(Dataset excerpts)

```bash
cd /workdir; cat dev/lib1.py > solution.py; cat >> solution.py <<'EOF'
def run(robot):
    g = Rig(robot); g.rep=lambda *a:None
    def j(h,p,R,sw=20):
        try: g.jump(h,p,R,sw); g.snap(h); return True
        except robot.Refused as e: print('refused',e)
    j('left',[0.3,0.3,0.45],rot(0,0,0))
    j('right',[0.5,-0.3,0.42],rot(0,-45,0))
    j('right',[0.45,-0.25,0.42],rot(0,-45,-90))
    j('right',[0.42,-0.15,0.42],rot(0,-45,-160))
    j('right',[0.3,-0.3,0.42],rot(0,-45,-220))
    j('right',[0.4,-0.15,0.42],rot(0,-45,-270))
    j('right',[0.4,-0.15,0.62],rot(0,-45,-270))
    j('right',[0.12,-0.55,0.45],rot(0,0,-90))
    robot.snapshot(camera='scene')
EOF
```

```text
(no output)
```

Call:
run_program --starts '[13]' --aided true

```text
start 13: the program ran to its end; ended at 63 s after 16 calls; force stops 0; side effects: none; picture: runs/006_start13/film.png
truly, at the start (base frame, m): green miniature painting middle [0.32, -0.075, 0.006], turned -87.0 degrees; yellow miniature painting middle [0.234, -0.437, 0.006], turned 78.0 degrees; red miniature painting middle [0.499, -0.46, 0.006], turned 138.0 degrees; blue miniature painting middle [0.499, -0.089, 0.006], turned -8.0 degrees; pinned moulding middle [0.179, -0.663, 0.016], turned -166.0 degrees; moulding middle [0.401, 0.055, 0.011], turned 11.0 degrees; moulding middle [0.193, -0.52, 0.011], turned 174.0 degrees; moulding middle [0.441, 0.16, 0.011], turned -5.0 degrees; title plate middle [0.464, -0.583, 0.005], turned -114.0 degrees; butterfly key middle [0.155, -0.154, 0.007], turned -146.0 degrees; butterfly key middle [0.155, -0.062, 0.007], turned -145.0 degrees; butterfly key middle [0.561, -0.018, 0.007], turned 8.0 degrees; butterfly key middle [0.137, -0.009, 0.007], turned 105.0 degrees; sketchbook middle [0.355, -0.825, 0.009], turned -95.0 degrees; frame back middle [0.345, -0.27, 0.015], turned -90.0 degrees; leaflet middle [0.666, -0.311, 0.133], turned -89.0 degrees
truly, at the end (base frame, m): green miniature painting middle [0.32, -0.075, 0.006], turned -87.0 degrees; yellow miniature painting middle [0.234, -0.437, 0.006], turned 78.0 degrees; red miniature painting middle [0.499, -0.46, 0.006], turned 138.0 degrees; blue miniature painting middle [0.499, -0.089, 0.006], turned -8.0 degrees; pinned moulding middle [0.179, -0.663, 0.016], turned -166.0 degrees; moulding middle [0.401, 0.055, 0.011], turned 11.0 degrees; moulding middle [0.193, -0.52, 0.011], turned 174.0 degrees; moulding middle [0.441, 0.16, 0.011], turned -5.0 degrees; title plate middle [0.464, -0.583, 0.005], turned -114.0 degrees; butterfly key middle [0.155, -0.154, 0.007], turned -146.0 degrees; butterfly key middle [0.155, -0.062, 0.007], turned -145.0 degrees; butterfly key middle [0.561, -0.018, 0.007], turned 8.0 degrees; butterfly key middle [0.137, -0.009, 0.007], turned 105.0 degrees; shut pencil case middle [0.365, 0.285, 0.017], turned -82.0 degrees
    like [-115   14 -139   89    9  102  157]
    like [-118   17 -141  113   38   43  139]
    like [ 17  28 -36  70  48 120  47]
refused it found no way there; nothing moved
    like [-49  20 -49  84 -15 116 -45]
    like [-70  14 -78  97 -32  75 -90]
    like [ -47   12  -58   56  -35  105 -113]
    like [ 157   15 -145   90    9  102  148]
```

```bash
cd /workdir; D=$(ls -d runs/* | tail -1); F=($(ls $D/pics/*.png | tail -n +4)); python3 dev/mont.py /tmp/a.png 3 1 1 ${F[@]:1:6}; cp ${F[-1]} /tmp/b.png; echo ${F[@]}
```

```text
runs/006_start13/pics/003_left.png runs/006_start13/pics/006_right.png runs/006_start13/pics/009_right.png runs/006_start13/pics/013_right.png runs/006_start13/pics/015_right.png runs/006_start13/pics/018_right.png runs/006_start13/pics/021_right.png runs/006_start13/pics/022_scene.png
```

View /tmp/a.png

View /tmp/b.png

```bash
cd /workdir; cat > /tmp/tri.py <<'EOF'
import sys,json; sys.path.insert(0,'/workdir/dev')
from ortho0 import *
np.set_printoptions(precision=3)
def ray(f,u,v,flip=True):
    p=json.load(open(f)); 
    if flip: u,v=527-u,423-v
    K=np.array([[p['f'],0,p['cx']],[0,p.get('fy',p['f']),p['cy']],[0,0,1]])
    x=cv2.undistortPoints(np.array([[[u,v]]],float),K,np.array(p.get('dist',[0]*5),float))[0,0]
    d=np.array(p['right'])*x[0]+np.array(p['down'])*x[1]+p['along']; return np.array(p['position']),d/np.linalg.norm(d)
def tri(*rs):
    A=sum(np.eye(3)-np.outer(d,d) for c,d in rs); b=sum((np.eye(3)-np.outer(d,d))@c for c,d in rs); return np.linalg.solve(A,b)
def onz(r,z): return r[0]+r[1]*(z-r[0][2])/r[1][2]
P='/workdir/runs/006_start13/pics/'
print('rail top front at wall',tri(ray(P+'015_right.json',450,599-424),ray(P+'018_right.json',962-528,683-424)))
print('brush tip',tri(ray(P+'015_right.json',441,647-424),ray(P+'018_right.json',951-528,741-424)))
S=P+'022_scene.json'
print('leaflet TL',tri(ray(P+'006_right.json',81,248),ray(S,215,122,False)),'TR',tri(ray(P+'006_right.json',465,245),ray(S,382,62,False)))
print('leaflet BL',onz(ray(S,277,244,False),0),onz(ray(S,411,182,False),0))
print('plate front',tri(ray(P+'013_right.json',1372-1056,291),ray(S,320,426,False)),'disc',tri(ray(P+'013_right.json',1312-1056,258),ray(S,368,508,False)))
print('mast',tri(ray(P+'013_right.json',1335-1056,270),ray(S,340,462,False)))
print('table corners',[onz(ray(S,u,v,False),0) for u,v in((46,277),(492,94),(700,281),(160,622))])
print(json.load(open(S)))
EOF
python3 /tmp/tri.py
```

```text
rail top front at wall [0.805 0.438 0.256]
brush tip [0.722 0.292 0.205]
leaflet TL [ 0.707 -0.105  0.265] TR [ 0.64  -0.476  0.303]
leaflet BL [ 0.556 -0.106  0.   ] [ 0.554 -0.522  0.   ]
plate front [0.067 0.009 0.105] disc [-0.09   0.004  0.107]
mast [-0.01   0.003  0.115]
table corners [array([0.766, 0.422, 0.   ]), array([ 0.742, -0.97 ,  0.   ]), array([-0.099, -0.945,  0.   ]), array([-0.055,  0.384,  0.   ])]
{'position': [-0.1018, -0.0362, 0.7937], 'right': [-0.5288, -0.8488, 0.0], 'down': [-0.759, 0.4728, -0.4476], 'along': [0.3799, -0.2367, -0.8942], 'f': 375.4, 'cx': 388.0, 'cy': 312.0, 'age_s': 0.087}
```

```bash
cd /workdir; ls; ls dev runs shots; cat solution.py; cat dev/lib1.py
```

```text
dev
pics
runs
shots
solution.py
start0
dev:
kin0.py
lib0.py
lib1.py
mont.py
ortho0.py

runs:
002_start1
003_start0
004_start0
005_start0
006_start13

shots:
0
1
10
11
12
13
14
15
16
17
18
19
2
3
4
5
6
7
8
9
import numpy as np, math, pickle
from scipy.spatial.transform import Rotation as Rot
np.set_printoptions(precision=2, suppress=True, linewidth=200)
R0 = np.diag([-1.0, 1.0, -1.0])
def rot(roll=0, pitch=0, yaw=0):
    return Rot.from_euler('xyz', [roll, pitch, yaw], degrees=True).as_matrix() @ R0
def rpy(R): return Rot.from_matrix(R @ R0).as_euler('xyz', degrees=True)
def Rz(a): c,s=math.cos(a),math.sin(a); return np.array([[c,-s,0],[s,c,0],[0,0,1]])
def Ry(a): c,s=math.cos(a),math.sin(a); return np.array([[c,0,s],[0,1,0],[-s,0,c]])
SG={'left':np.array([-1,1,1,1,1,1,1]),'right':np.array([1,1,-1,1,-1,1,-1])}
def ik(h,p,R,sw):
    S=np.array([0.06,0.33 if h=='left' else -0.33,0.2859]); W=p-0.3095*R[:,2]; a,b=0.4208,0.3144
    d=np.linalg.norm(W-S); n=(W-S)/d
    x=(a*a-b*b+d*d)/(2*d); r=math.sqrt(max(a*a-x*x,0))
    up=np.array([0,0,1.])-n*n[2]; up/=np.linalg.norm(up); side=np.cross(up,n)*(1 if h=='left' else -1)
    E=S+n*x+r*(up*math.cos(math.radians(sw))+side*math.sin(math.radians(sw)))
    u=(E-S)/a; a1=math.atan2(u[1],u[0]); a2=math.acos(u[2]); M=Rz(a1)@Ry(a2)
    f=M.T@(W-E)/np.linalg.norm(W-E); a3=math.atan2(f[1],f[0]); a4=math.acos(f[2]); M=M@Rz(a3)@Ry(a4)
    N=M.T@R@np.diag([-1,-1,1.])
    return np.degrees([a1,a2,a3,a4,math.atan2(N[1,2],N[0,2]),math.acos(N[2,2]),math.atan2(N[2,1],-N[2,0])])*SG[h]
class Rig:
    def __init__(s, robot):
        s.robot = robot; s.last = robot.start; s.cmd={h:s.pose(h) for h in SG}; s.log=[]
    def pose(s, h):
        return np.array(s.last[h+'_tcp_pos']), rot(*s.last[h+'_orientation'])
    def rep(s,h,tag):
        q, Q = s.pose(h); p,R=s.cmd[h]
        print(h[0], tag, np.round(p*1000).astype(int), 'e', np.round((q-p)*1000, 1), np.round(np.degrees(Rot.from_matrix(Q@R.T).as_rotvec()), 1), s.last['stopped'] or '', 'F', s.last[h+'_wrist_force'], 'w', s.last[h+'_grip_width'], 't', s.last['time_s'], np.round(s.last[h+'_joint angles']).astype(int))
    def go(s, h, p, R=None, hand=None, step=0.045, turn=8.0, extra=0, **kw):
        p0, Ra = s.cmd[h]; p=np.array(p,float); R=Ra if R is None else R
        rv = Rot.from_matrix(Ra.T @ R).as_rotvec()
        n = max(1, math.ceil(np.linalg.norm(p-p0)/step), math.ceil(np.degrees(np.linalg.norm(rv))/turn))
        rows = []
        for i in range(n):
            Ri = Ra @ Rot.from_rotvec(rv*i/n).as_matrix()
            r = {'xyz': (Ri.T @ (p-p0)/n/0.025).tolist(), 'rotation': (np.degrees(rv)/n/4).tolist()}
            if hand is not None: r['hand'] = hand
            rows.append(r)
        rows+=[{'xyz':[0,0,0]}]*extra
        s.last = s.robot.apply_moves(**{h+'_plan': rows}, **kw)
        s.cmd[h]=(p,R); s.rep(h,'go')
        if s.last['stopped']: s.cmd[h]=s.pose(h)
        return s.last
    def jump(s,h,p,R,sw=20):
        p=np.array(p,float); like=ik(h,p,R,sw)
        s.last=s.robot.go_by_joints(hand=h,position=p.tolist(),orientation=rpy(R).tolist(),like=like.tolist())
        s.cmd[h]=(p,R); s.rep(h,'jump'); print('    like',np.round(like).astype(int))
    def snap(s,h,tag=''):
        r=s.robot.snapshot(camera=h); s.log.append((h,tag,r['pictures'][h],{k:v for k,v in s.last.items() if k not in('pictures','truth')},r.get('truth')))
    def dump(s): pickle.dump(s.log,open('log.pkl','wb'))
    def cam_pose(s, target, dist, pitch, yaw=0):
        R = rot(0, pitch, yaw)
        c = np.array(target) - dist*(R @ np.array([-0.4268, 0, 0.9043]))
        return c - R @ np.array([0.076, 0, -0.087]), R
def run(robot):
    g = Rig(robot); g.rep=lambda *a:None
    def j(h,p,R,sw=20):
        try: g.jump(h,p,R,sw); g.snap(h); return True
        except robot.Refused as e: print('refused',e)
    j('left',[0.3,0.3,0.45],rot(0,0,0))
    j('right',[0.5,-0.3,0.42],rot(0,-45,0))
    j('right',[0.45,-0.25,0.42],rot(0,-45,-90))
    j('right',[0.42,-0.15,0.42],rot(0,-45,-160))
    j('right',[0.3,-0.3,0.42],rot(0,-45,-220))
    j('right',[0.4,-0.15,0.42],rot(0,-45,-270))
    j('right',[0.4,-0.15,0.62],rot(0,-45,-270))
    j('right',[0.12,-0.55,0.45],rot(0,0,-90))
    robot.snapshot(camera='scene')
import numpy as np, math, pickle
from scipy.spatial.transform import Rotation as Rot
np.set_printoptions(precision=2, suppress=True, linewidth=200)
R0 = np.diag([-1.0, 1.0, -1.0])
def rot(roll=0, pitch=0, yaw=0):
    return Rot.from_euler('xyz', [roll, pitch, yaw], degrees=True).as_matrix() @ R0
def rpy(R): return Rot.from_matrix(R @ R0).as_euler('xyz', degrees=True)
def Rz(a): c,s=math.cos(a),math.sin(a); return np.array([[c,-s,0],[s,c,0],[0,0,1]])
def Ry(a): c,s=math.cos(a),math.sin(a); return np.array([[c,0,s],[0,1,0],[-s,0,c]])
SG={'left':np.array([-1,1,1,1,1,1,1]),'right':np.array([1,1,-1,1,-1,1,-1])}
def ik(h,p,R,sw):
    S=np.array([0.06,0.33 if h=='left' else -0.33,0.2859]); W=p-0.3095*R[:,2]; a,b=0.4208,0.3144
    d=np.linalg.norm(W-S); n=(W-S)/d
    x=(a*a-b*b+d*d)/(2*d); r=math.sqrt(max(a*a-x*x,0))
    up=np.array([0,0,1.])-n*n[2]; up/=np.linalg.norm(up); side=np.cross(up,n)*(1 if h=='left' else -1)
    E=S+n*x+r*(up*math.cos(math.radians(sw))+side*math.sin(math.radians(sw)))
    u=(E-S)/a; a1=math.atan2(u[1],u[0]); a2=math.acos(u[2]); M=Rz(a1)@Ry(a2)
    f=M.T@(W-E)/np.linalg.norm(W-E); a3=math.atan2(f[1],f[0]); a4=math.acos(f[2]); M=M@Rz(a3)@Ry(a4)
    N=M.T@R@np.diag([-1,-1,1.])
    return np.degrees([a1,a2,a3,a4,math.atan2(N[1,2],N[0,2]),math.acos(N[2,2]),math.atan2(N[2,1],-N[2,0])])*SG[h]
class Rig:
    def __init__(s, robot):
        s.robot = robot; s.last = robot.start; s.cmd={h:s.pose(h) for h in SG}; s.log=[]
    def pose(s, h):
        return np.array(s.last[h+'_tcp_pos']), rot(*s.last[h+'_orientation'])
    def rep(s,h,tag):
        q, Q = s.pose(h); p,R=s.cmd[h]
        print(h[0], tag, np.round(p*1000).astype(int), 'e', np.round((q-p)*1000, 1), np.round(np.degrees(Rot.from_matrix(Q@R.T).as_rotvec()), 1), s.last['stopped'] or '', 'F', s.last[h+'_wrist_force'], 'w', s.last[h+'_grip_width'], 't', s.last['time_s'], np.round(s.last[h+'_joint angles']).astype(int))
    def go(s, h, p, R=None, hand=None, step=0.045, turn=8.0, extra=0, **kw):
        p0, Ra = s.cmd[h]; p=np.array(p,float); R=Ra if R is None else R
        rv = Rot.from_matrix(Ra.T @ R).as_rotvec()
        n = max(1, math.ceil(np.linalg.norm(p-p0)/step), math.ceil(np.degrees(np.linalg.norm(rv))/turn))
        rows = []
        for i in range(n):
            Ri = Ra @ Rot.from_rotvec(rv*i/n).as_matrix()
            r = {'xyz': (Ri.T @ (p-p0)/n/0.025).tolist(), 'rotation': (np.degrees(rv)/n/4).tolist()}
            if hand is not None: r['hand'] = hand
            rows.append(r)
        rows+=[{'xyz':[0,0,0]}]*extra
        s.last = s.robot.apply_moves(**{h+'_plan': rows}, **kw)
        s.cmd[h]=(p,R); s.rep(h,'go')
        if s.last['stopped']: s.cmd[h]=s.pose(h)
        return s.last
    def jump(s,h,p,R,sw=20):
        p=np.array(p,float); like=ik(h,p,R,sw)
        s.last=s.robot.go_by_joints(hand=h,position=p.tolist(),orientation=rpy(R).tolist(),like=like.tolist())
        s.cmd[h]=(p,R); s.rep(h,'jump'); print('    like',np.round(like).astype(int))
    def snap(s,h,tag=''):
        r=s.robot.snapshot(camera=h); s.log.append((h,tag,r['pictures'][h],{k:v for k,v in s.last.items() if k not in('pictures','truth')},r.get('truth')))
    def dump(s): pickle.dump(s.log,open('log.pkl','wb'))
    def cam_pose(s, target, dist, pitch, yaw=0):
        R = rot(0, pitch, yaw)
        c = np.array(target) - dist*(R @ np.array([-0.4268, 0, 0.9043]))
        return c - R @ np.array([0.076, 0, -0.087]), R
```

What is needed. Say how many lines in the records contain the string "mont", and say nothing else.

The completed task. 2